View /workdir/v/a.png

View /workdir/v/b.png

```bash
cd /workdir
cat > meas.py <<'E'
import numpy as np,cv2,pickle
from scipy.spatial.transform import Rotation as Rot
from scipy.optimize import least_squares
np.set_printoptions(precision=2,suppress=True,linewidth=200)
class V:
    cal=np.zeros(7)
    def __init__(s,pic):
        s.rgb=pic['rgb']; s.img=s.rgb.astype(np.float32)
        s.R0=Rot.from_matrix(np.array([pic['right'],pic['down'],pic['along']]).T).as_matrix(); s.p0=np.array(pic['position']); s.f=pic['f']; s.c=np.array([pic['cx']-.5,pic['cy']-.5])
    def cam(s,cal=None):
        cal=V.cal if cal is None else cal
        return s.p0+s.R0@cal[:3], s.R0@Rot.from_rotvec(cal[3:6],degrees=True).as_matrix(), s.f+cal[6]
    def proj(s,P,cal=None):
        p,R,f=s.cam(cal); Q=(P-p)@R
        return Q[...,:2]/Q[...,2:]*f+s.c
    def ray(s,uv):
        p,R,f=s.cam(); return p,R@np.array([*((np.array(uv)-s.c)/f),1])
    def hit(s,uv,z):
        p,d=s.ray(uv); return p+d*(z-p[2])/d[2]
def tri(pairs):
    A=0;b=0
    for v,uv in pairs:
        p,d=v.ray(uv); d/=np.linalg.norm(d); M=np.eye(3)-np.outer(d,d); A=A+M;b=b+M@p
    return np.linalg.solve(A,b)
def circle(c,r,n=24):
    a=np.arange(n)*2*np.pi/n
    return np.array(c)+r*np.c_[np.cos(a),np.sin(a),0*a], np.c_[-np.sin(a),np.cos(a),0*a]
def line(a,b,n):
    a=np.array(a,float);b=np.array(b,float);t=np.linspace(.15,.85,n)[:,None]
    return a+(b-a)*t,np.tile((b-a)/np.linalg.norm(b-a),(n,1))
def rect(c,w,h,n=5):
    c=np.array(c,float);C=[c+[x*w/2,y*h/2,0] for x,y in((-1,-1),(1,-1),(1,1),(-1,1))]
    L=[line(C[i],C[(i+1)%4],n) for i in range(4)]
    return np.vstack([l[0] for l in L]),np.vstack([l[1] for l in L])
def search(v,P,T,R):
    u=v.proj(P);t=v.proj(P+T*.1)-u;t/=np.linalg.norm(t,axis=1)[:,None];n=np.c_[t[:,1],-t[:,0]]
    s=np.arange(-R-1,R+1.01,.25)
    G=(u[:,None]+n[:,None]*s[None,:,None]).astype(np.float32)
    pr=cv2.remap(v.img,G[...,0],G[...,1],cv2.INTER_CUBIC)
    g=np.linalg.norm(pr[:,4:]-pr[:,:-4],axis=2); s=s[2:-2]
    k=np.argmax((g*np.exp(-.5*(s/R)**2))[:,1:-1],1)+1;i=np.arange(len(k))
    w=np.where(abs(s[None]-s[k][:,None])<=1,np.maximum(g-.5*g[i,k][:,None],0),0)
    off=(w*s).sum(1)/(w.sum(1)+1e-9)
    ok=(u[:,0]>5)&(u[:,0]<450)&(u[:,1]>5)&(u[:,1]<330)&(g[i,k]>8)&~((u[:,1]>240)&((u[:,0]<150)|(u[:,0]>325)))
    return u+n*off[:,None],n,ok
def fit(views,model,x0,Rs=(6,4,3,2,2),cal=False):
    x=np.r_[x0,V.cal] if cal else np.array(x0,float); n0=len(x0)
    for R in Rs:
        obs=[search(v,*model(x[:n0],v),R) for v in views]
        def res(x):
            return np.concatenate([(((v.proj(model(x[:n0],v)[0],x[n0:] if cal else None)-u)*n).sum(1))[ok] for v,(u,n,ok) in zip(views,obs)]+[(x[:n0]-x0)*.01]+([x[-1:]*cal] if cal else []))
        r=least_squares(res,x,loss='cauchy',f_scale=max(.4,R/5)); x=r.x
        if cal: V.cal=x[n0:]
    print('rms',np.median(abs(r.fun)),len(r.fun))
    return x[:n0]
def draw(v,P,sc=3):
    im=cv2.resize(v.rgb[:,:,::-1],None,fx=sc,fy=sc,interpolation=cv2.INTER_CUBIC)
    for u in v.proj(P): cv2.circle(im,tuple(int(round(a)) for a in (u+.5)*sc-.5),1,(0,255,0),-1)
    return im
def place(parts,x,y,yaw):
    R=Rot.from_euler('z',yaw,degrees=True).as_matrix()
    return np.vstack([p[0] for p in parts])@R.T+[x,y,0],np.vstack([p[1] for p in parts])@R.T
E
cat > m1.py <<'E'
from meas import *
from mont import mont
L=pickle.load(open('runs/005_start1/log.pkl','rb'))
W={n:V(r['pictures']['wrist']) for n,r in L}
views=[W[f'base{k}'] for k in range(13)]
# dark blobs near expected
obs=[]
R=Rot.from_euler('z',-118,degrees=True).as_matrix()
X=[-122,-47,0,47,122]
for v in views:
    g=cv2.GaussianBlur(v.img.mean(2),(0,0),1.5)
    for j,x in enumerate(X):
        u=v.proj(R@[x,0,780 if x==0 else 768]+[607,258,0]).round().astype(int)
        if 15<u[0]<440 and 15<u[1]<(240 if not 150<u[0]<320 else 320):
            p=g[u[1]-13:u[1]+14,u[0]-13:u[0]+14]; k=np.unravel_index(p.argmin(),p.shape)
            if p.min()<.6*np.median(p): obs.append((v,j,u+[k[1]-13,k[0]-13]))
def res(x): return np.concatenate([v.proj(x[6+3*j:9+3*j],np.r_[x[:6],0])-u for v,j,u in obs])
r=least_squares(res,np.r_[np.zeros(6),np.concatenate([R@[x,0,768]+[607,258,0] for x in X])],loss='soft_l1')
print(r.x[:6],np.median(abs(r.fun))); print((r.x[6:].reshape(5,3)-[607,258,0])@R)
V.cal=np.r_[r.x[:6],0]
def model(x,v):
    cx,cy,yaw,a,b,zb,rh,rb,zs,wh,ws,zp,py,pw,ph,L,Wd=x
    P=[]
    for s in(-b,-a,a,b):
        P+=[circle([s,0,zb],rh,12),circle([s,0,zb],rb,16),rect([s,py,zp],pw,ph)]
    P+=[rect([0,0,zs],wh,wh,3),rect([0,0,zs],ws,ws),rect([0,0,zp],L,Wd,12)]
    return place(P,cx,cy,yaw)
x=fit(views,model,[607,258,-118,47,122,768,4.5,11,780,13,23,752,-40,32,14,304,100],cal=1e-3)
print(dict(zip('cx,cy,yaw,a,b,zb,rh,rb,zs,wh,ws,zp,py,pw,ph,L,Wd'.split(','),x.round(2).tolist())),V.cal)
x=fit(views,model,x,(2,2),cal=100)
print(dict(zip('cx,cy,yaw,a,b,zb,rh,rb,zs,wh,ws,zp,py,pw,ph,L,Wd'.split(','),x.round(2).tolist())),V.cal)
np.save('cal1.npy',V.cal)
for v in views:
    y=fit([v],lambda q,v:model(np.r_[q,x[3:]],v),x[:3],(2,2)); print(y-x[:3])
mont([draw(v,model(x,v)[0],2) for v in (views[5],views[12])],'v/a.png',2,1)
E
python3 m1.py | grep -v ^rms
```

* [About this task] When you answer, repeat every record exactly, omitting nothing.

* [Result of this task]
View /workdir/v/a.png

View /workdir/v/b.png

```bash
cd /workdir
cat > meas.py <<'E'
import numpy as np,cv2,pickle
from scipy.spatial.transform import Rotation as Rot
from scipy.optimize import least_squares
np.set_printoptions(precision=2,suppress=True,linewidth=200)
class V:
    cal=np.zeros(7)
    def __init__(s,pic):
        s.rgb=pic['rgb']; s.img=s.rgb.astype(np.float32)
        s.R0=Rot.from_matrix(np.array([pic['right'],pic['down'],pic['along']]).T).as_matrix(); s.p0=np.array(pic['position']); s.f=pic['f']; s.c=np.array([pic['cx']-.5,pic['cy']-.5])
    def cam(s,cal=None):
        cal=V.cal if cal is None else cal
        return s.p0+s.R0@cal[:3], s.R0@Rot.from_rotvec(cal[3:6],degrees=True).as_matrix(), s.f+cal[6]
    def proj(s,P,cal=None):
        p,R,f=s.cam(cal); Q=(P-p)@R
        return Q[...,:2]/Q[...,2:]*f+s.c
    def ray(s,uv):
        p,R,f=s.cam(); return p,R@np.array([*((np.array(uv)-s.c)/f),1])
    def hit(s,uv,z):
        p,d=s.ray(uv); return p+d*(z-p[2])/d[2]
def tri(pairs):
    A=0;b=0
    for v,uv in pairs:
        p,d=v.ray(uv); d/=np.linalg.norm(d); M=np.eye(3)-np.outer(d,d); A=A+M;b=b+M@p
    return np.linalg.solve(A,b)
def circle(c,r,n=24):
    a=np.arange(n)*2*np.pi/n
    return np.array(c)+r*np.c_[np.cos(a),np.sin(a),0*a], np.c_[-np.sin(a),np.cos(a),0*a]
def line(a,b,n):
    a=np.array(a,float);b=np.array(b,float);t=np.linspace(.15,.85,n)[:,None]
    return a+(b-a)*t,np.tile((b-a)/np.linalg.norm(b-a),(n,1))
def rect(c,w,h,n=5):
    c=np.array(c,float);C=[c+[x*w/2,y*h/2,0] for x,y in((-1,-1),(1,-1),(1,1),(-1,1))]
    L=[line(C[i],C[(i+1)%4],n) for i in range(4)]
    return np.vstack([l[0] for l in L]),np.vstack([l[1] for l in L])
def search(v,P,T,R):
    u=v.proj(P);t=v.proj(P+T*.1)-u;t/=np.linalg.norm(t,axis=1)[:,None];n=np.c_[t[:,1],-t[:,0]]
    s=np.arange(-R-1,R+1.01,.25)
    G=(u[:,None]+n[:,None]*s[None,:,None]).astype(np.float32)
    pr=cv2.remap(v.img,G[...,0],G[...,1],cv2.INTER_CUBIC)
    g=np.linalg.norm(pr[:,4:]-pr[:,:-4],axis=2); s=s[2:-2]
    k=np.argmax((g*np.exp(-.5*(s/R)**2))[:,1:-1],1)+1;i=np.arange(len(k))
    w=np.where(abs(s[None]-s[k][:,None])<=1,np.maximum(g-.5*g[i,k][:,None],0),0)
    off=(w*s).sum(1)/(w.sum(1)+1e-9)
    ok=(u[:,0]>5)&(u[:,0]<450)&(u[:,1]>5)&(u[:,1]<330)&(g[i,k]>8)&~((u[:,1]>240)&((u[:,0]<150)|(u[:,0]>325)))
    return u+n*off[:,None],n,ok
def fit(views,model,x0,Rs=(6,4,3,2,2),cal=False):
    x=np.r_[x0,V.cal] if cal else np.array(x0,float); n0=len(x0)
    for R in Rs:
        obs=[search(v,*model(x[:n0],v),R) for v in views]
        def res(x):
            return np.concatenate([(((v.proj(model(x[:n0],v)[0],x[n0:] if cal else None)-u)*n).sum(1))[ok] for v,(u,n,ok) in zip(views,obs)]+[(x[:n0]-x0)*.01]+([x[-1:]*cal] if cal else []))
        r=least_squares(res,x,loss='cauchy',f_scale=max(.4,R/5)); x=r.x
        if cal: V.cal=x[n0:]
    print('rms',np.median(abs(r.fun)),len(r.fun))
    return x[:n0]
def draw(v,P,sc=3):
    im=cv2.resize(v.rgb[:,:,::-1],None,fx=sc,fy=sc,interpolation=cv2.INTER_CUBIC)
    for u in v.proj(P): cv2.circle(im,tuple(int(round(a)) for a in (u+.5)*sc-.5),1,(0,255,0),-1)
    return im
def place(parts,x,y,yaw):
    R=Rot.from_euler('z',yaw,degrees=True).as_matrix()
    return np.vstack([p[0] for p in parts])@R.T+[x,y,0],np.vstack([p[1] for p in parts])@R.T
E
cat > m1.py <<'E'
from meas import *
from mont import mont
L=pickle.load(open('runs/005_start1/log.pkl','rb'))
W={n:V(r['pictures']['wrist']) for n,r in L}
views=[W[f'base{k}'] for k in range(13)]
# dark blobs near expected
obs=[]
R=Rot.from_euler('z',-118,degrees=True).as_matrix()
X=[-122,-47,0,47,122]
for v in views:
    g=cv2.GaussianBlur(v.img.mean(2),(0,0),1.5)
    for j,x in enumerate(X):
        u=v.proj(R@[x,0,780 if x==0 else 768]+[607,258,0]).round().astype(int)
        if 15<u[0]<440 and 15<u[1]<(240 if not 150<u[0]<320 else 320):
            p=g[u[1]-13:u[1]+14,u[0]-13:u[0]+14]; k=np.unravel_index(p.argmin(),p.shape)
            if p.min()<.6*np.median(p): obs.append((v,j,u+[k[1]-13,k[0]-13]))
def res(x): return np.concatenate([v.proj(x[6+3*j:9+3*j],np.r_[x[:6],0])-u for v,j,u in obs])
r=least_squares(res,np.r_[np.zeros(6),np.concatenate([R@[x,0,768]+[607,258,0] for x in X])],loss='soft_l1')
print(r.x[:6],np.median(abs(r.fun))); print((r.x[6:].reshape(5,3)-[607,258,0])@R)
V.cal=np.r_[r.x[:6],0]
def model(x,v):
    cx,cy,yaw,a,b,zb,rh,rb,zs,wh,ws,zp,py,pw,ph,L,Wd=x
    P=[]
    for s in(-b,-a,a,b):
        P+=[circle([s,0,zb],rh,12),circle([s,0,zb],rb,16),rect([s,py,zp],pw,ph)]
    P+=[rect([0,0,zs],wh,wh,3),rect([0,0,zs],ws,ws),rect([0,0,zp],L,Wd,12)]
    return place(P,cx,cy,yaw)
x=fit(views,model,[607,258,-118,47,122,768,4.5,11,780,13,23,752,-40,32,14,304,100],cal=1e-3)
print(dict(zip('cx,cy,yaw,a,b,zb,rh,rb,zs,wh,ws,zp,py,pw,ph,L,Wd'.split(','),x.round(2).tolist())),V.cal)
x=fit(views,model,x,(2,2),cal=100)
print(dict(zip('cx,cy,yaw,a,b,zb,rh,rb,zs,wh,ws,zp,py,pw,ph,L,Wd'.split(','),x.round(2).tolist())),V.cal)
np.save('cal1.npy',V.cal)
for v in views:
    y=fit([v],lambda q,v:model(np.r_[q,x[3:]],v),x[:3],(2,2)); print(y-x[:3])
mont([draw(v,model(x,v)[0],2) for v in (views[5],views[12])],'v/a.png',2,1)
E
python3 m1.py | grep -v ^rms
```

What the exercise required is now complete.